Pour ce qui est des entreprises du secteur sud, on a appris que 2 700 déclarations d'accidents du travail étaient parvenues à la Caisse d'assurance maladie, suite à l'explosion. La préfecture estimait mardi 23 octobre à 134 le nombre d'entreprises "dont la pérennité peut être menacée". Cela représente plusieurs milliers d'emplois. Les travailleurs de l'hôpital Marchant, dévasté par l'explosion, seront installés dans les locaux de l'hôpital Larrey. Il aura fallu quelques semaines de manifestations massives pour y parvenir. Une entreprise comme Tolochimie annonce du chômage technique à partir du 1er novembre (une semaine de travail et trois à la maison), indemnisé a-t-on promis à 95 % du salaire (primes non comprises). Quant à Grande Paroisse (AZF) le directeur garantit la paie jusqu'en novembre, mais ne dit rien quant à la suite. Et il y a tout ce que l'on ne sait pas encore, en particulier le sort des travailleurs des entreprises sous-traitantes de Grande Paroisse -AZF ou de la SNPE (CTRA, Ponticelli, Samat, etc.). Et il y a les travailleurs des petites entreprises à proximité, qui ont fermé ou réduit leur activité. Ainsi les employés du magasin Darty détruit sont en bagarre pour obtenir d'être tous repris à Darty Blagnac. Mais pour le moment on ne sait combien ont été purement et simplement licenciés ou même "démissionnés".

L'avenir du site chimique

Après bien des rebondissements et manipulations en tout genre, la thèse de l'incident industriel est désormais la seule retenue. Toutes les tentatives pour disculper les dirigeants de l'entreprise de leurs responsabilités (attentat, missile, éclair lumineux) sont maintenant redevenues des rumeurs sans fondement.

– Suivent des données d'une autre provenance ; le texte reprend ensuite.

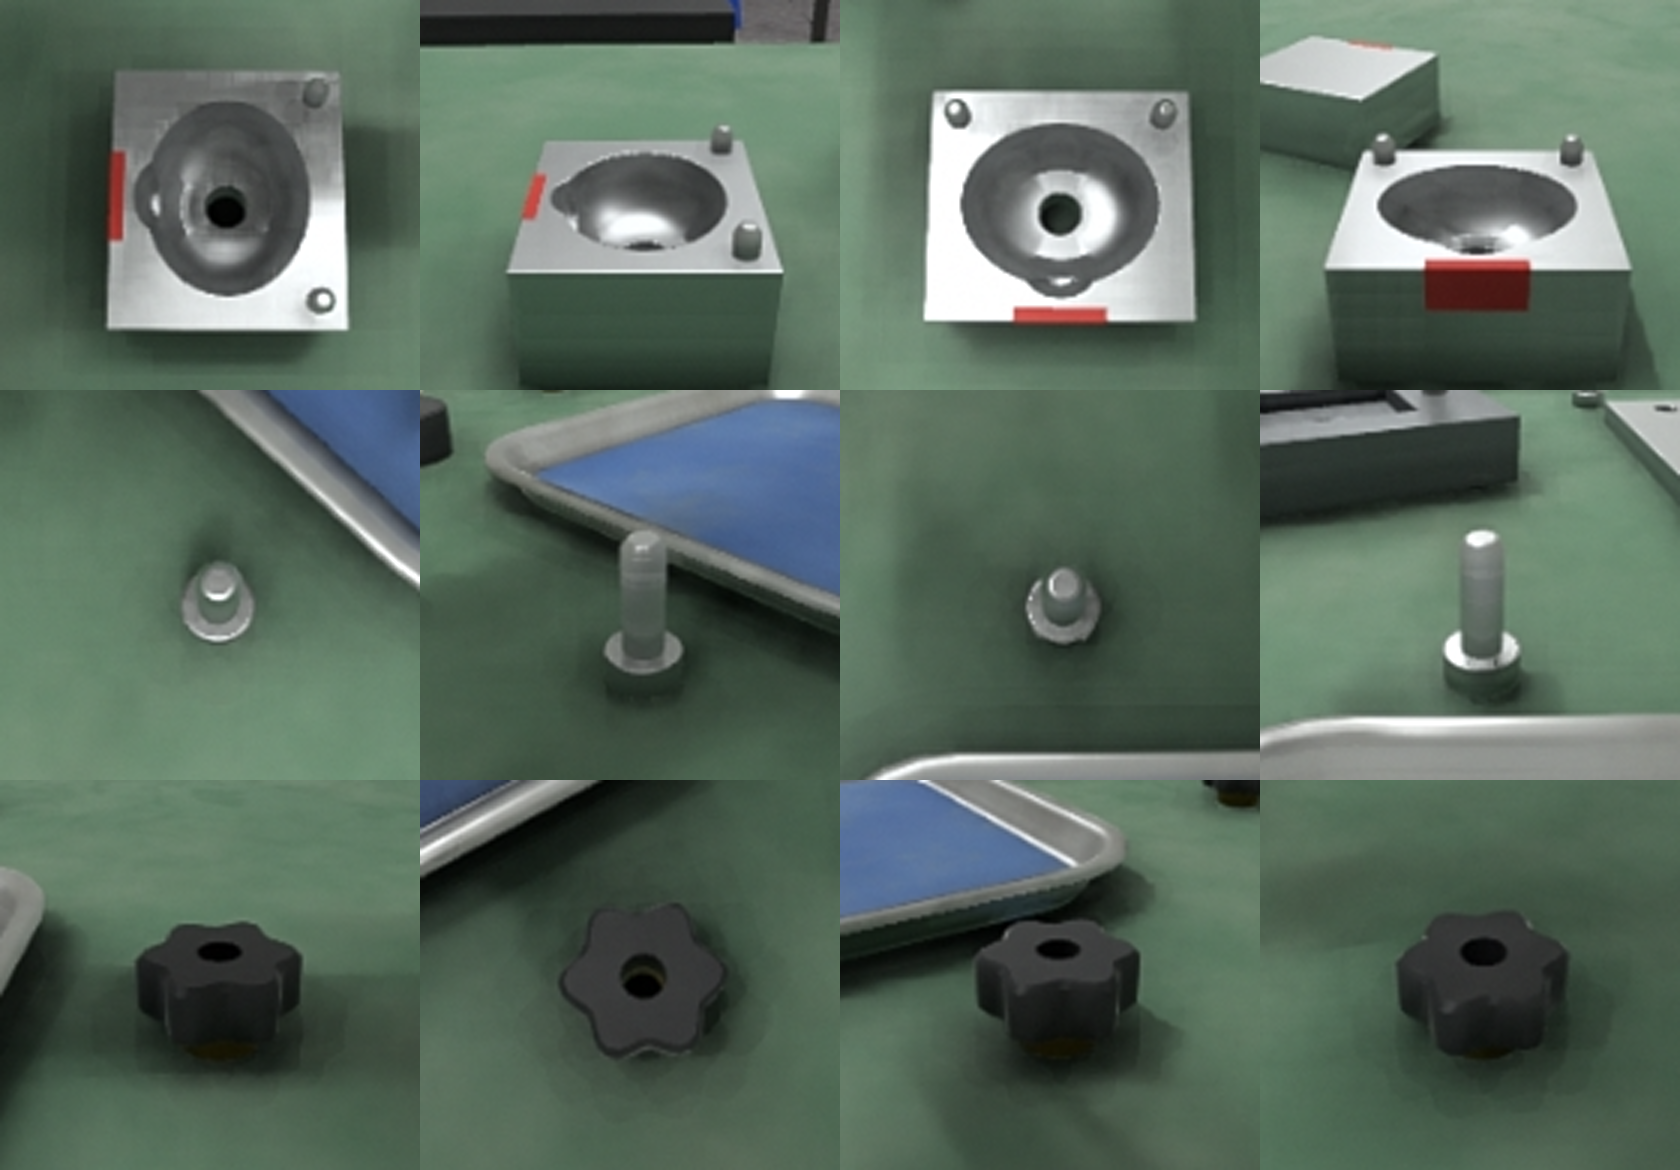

Quant aux autorités, préfecture, mairie, qui ont tout fait pour sauver la mise à Total en reprochant par exemple au procureur chargé de l'enquête d'avoir pronostiqué à 99 % un accident par négligence des dirigeants de l'entreprise, elles ne sont guère payées en retour. Ainsi la direction de Grande Paroisse les a passablement mis dans le pétrin en ne respectant même pas les valeurs limites de rejet fixées par arrêté préfectoral. Les services de la préfecture ont signalé que "10 tonnes d'azote ammoniacal ont été déversées dans la Garonne alors que l'autorisation prévoyait un maximum de 1,5 tonne". Les poissons qui restent encore dans la Garonne n'ont guère apprécié ni les habitants voisins qui s'inquiètent à juste titre de la désinvolture de la direction d'AZF. Surtout quand on sait qu'il reste encore "3 861 tonnes de nitrates d'ammonium agricole et 860 tonnes de nitrates d'ammonium industriel à évacuer d'AZF et... 37 tonnes de phosgène à la SNPE" (chiffres de la préfecture du 23 octobre).

L'Union locale CGT du Mirail reste la seule structure en place pour l'aide aux sinistrés. Au niveau juridique, pour régler les différends avec les assurances, pour discuter des nombreux problèmes d'emploi ou de chômage partiel, des militants venus de leurs entreprises ou de villes voisines donnent de leur temps pour assurer les permanences et les informations dans les zones industrielles. Beaucoup de dévouement face à une tâche considérable.

On discute beaucoup aussi du "maintien du site chimique" qui est une revendication de l'Union locale, malgré la volonté majoritairement exprimée dans les quartiers populaires de voir le site fermé et les dangers qui vont avec disparus du paysage sinon des mémoires. Mais comme le dit le tract Lutte Ouvrière à Grande Paroisse (AZF) : "Moulinex aussi a été maintenu mais seulement avec le tiers des salariés. Alors le seul objectif qui ne laisse personne sur le bord de la route, c'est de faire payer TotalFinaElf, d'exiger de l'Etat la mise sous séquestre des biens et capitaux de TotalFinaElf en garantie du paiement des salaires et des réparations, et aussi de se battre pour la sécurité maximum dans les usines, sous le contrôle direct des salariés et de la population."